Are You Allergic to Cigarette Smoke?

Is just one breath of smoke enough to ruin your day? As soon as the person next to you lights up, the first thing to cross your mind is the unpleasant memory of your last clash with secondhand smoke and the runny nose, sneezing, and congestion that followed. For some, the reaction to cigarette smoke closely resembles an allergic reaction, which leads them to believe that they have “smoke allergies”.

There are a lot of “smoke allergy” myths that actually make it harder to properly treat your condition. This article will help you tell if determine whether you are affected by “smoke allergies” and what you can do to better protect yourself from the illnesses associated with smoke exposure.

#1 Myth: “Allergic to Smoke”

No one is really allergic to smoke. A large number of people insist that they are allergic to smoke created by cigarettes or cigars, but the truth is that they have having an allergy-like reaction due to other health conditions. Understanding exactly why you feel like you are having allergy attack when around a smoker is the key to understanding how to prevent future symptoms.

Why do I say that there is no such thing as a smoke allergy? Because technically smoke is not an allergen – but it is an irritant. This little difference explains why most people feel no relief when they take antihistamine allergy medicine after exposure to smoke. The key to avoiding the problems caused by cigarette smoke is determining what type of sensitivity you have and how best to treat it.
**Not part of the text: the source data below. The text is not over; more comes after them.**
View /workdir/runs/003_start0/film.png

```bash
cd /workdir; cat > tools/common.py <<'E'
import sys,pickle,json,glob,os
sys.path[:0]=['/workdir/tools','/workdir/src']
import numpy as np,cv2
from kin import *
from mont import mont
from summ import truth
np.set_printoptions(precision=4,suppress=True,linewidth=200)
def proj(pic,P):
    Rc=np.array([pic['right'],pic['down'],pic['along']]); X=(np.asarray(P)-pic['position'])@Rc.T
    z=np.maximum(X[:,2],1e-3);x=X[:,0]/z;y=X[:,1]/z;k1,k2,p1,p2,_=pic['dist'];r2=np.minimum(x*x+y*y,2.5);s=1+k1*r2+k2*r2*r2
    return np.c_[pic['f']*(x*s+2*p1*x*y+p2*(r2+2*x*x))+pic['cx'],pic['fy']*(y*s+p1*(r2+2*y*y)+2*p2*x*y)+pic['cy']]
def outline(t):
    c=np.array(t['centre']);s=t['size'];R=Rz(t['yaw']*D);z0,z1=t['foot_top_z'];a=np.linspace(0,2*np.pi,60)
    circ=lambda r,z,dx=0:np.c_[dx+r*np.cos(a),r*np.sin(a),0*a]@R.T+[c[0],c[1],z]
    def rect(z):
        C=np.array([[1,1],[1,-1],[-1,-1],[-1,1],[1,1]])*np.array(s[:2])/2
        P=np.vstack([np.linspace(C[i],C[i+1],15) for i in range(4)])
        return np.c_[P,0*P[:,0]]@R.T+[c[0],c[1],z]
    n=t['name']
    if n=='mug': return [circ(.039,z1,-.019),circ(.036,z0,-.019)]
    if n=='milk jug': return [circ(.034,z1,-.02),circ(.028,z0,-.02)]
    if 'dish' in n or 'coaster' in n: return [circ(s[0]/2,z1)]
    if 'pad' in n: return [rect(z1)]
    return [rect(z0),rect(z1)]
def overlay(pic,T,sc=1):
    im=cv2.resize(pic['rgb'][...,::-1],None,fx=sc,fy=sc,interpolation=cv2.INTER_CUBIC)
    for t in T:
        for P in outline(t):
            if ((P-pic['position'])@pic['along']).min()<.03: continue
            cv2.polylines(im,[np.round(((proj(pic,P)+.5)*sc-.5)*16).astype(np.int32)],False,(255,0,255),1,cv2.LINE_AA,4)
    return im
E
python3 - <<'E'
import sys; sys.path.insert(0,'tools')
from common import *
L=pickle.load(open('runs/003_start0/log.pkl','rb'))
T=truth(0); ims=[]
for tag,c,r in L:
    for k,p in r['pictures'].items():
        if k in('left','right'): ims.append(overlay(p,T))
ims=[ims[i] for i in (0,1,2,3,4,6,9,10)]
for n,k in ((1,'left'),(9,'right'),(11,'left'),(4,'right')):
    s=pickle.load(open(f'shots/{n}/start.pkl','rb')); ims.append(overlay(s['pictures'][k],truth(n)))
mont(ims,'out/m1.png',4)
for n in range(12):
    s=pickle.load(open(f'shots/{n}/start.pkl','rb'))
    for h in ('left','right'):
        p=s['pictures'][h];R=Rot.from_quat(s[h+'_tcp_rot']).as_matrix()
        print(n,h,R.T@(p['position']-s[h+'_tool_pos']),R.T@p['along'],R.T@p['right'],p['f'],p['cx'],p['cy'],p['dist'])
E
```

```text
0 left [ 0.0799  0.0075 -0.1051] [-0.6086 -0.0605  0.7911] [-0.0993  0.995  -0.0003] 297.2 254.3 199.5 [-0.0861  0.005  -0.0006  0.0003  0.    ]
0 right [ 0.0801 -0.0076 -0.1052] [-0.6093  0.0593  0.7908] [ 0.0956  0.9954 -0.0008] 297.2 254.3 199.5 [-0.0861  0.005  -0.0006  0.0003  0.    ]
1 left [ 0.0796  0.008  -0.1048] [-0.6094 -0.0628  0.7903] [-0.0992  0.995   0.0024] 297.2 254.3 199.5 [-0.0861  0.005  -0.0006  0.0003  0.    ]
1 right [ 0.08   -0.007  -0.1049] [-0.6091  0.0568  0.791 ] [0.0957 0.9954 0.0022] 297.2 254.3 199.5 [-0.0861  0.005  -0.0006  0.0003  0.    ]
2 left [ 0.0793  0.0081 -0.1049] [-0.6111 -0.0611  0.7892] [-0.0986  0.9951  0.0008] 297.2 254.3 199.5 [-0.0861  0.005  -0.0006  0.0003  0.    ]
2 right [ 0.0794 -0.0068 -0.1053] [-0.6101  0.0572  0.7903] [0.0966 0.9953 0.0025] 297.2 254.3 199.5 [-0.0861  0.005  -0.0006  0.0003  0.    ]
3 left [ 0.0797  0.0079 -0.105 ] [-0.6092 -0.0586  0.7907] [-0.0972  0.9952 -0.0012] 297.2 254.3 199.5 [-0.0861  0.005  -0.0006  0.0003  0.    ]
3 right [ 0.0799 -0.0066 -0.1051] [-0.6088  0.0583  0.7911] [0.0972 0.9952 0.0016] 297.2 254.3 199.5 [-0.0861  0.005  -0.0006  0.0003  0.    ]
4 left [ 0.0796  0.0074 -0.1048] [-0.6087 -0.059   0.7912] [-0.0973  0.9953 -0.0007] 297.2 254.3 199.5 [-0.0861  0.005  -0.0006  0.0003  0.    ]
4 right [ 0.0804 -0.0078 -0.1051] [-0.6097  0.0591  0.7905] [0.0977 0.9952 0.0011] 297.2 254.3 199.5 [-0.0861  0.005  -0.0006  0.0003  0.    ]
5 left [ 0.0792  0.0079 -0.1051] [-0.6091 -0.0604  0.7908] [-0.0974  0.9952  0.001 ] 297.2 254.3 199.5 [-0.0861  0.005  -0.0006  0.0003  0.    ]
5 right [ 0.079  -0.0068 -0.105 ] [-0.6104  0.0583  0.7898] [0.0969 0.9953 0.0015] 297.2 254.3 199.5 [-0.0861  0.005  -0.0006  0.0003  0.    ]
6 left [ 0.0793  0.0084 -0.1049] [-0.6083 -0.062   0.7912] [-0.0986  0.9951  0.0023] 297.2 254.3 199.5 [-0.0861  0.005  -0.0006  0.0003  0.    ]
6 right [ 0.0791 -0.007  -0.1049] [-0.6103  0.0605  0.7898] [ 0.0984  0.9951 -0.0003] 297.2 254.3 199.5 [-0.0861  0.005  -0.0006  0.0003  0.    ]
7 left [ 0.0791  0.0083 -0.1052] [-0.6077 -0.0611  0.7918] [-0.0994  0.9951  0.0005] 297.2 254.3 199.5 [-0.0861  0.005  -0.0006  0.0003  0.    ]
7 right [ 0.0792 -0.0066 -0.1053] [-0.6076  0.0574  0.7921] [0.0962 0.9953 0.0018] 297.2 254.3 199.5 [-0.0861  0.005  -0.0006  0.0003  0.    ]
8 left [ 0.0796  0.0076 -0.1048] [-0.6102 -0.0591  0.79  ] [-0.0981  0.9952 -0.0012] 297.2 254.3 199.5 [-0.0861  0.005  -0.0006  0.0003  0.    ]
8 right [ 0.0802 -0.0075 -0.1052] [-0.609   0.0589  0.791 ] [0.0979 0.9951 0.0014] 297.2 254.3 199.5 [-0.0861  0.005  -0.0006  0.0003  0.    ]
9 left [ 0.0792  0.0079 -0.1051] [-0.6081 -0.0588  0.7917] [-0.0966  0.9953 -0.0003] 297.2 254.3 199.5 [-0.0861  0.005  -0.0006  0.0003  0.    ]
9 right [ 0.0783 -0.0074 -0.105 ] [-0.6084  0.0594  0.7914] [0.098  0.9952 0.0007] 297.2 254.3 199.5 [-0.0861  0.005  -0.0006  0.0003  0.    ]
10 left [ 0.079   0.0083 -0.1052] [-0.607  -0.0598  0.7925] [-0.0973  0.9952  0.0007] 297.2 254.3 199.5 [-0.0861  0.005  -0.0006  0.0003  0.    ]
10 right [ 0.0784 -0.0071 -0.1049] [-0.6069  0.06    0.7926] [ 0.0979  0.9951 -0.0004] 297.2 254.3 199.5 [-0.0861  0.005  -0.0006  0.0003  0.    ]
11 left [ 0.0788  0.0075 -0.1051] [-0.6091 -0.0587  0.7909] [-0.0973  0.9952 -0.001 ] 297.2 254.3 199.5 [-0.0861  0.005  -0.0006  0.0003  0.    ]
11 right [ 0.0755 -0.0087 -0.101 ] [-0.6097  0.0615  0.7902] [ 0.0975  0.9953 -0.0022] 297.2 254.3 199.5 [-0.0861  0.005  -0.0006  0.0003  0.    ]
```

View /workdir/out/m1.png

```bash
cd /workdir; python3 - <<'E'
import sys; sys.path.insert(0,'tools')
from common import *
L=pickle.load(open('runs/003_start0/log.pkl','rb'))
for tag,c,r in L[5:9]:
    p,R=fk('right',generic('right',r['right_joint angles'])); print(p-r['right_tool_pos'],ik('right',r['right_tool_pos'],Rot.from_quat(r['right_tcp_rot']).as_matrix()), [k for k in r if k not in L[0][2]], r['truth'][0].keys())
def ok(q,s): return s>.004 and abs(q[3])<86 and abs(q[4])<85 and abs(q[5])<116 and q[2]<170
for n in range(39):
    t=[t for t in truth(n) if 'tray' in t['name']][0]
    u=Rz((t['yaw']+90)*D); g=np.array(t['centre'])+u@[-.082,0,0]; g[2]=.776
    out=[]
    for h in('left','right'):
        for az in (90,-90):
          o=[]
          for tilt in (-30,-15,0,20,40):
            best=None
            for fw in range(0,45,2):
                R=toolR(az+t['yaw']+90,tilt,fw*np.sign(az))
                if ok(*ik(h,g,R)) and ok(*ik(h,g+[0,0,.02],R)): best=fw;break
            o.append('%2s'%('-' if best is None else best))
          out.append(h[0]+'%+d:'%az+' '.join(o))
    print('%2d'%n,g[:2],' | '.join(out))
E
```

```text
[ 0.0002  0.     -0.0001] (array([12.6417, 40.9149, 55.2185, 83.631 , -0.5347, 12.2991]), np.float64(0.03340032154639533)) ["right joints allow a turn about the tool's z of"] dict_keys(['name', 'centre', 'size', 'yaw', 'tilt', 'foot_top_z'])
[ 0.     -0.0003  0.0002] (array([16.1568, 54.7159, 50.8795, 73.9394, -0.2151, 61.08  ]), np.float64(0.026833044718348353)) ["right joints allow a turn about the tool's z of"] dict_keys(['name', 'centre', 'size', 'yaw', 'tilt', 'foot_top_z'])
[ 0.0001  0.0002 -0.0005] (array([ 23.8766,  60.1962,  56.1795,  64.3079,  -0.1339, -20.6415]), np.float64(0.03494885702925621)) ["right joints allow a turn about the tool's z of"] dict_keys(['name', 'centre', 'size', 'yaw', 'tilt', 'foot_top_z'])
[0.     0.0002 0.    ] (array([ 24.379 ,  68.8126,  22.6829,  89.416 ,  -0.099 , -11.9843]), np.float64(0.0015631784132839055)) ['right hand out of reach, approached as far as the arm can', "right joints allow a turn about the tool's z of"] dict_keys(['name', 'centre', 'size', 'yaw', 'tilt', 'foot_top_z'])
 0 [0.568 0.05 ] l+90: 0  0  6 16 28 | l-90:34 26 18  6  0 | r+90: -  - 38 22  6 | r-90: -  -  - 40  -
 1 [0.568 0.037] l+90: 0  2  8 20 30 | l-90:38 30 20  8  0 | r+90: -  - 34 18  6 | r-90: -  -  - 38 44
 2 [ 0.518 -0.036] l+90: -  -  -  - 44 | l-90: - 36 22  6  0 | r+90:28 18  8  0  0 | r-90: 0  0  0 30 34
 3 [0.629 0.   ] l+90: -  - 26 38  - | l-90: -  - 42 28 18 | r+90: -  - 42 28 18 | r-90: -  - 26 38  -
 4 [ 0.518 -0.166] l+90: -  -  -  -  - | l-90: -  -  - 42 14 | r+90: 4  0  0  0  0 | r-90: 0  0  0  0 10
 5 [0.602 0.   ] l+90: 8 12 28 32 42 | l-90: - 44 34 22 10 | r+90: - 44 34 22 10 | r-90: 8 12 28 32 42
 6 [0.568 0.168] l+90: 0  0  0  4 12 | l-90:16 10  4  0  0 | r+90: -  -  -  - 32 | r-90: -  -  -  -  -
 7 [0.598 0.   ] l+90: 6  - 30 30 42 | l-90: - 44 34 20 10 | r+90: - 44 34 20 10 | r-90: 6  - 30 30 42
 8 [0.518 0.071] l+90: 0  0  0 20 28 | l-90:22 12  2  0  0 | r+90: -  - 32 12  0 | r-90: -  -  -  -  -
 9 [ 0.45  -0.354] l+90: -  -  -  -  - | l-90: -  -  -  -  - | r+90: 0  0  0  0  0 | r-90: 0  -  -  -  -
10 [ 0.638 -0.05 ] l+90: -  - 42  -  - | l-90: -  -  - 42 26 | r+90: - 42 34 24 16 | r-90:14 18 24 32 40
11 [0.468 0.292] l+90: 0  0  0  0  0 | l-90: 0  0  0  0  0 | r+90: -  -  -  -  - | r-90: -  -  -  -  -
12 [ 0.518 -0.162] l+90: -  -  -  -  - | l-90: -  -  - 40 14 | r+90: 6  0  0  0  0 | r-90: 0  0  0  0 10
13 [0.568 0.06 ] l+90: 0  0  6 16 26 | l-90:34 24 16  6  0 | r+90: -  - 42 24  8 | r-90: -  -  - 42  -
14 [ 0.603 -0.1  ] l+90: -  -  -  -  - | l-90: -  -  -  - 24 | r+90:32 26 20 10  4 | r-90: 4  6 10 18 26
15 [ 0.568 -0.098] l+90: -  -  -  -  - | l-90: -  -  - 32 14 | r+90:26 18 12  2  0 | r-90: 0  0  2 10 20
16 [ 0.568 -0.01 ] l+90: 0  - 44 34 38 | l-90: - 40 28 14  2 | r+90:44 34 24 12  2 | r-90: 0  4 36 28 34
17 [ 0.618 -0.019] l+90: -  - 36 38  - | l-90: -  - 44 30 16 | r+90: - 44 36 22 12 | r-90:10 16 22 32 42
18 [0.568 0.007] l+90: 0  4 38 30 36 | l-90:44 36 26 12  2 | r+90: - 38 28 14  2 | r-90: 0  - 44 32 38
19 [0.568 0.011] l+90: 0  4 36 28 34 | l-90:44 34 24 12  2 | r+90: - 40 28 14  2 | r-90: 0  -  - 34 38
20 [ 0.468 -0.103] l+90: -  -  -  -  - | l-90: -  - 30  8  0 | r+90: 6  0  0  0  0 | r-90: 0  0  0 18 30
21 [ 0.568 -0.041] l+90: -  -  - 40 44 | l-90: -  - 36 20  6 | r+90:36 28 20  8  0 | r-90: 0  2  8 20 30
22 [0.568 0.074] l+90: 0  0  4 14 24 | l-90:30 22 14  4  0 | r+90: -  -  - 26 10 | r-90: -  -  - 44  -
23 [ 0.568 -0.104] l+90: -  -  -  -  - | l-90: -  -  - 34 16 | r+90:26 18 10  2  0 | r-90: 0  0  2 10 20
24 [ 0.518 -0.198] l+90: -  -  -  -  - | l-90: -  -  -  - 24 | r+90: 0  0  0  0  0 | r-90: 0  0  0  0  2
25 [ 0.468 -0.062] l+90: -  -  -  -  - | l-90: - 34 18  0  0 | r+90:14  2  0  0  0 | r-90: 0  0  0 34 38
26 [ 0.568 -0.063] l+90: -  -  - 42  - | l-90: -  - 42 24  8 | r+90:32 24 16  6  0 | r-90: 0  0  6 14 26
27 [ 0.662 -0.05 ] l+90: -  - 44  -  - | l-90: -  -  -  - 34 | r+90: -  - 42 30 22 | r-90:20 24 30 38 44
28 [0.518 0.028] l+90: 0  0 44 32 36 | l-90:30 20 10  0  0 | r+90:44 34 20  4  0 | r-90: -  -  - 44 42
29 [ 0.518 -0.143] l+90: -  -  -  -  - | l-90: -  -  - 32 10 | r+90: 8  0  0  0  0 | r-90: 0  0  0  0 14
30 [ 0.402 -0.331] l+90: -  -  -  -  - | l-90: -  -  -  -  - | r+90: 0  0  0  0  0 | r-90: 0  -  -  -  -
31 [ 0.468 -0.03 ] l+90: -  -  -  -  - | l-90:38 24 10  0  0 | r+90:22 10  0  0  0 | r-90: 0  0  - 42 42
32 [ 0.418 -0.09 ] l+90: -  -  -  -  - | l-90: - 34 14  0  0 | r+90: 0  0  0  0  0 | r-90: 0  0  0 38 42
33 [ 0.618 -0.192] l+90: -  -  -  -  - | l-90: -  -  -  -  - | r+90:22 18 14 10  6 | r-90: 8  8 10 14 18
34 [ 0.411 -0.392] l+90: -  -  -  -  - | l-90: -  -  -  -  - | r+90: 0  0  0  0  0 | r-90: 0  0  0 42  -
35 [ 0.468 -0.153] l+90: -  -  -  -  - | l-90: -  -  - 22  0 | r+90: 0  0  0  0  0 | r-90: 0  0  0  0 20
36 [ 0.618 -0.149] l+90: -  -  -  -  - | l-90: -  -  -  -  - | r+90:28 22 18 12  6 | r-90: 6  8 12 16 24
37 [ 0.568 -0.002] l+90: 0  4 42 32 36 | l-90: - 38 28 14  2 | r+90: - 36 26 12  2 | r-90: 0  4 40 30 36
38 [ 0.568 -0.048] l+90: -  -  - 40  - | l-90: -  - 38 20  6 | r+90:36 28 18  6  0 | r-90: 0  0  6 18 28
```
Who is Prone to “Smoke Allergies”?

 

  • Children and Infants
  • Elderly Persons
  • People with allergy history (anyone with allergies, asthma, eczema, etc)
  • People exposed to heavy smoke for long periods of time

 

Sometimes people who are sensitive to tobacco smoke will also experience allergy-like symptoms when they encounter strong odors, perfumes, weather changes or temperature changes.

Symptoms of Cigarette Sensitivity

For some people, exposure to tobacco smoke can cause a list of symptoms:

 

  • Sneezing
  • Coughing
  • Watery, burning eyes
  • Runny nose
  • Post nasal drip
  • Congestion
  • Shortness of breath
  • Headache

 

These symptoms appear shortly after exposure to cigarette smoke and last for hours afterward. In addition to these symptoms, people who are in smoky environments on a daily basis are more likely to experience constant respiratory infections like sinusitis and bronchitis as well as the development of wheezing and asthma.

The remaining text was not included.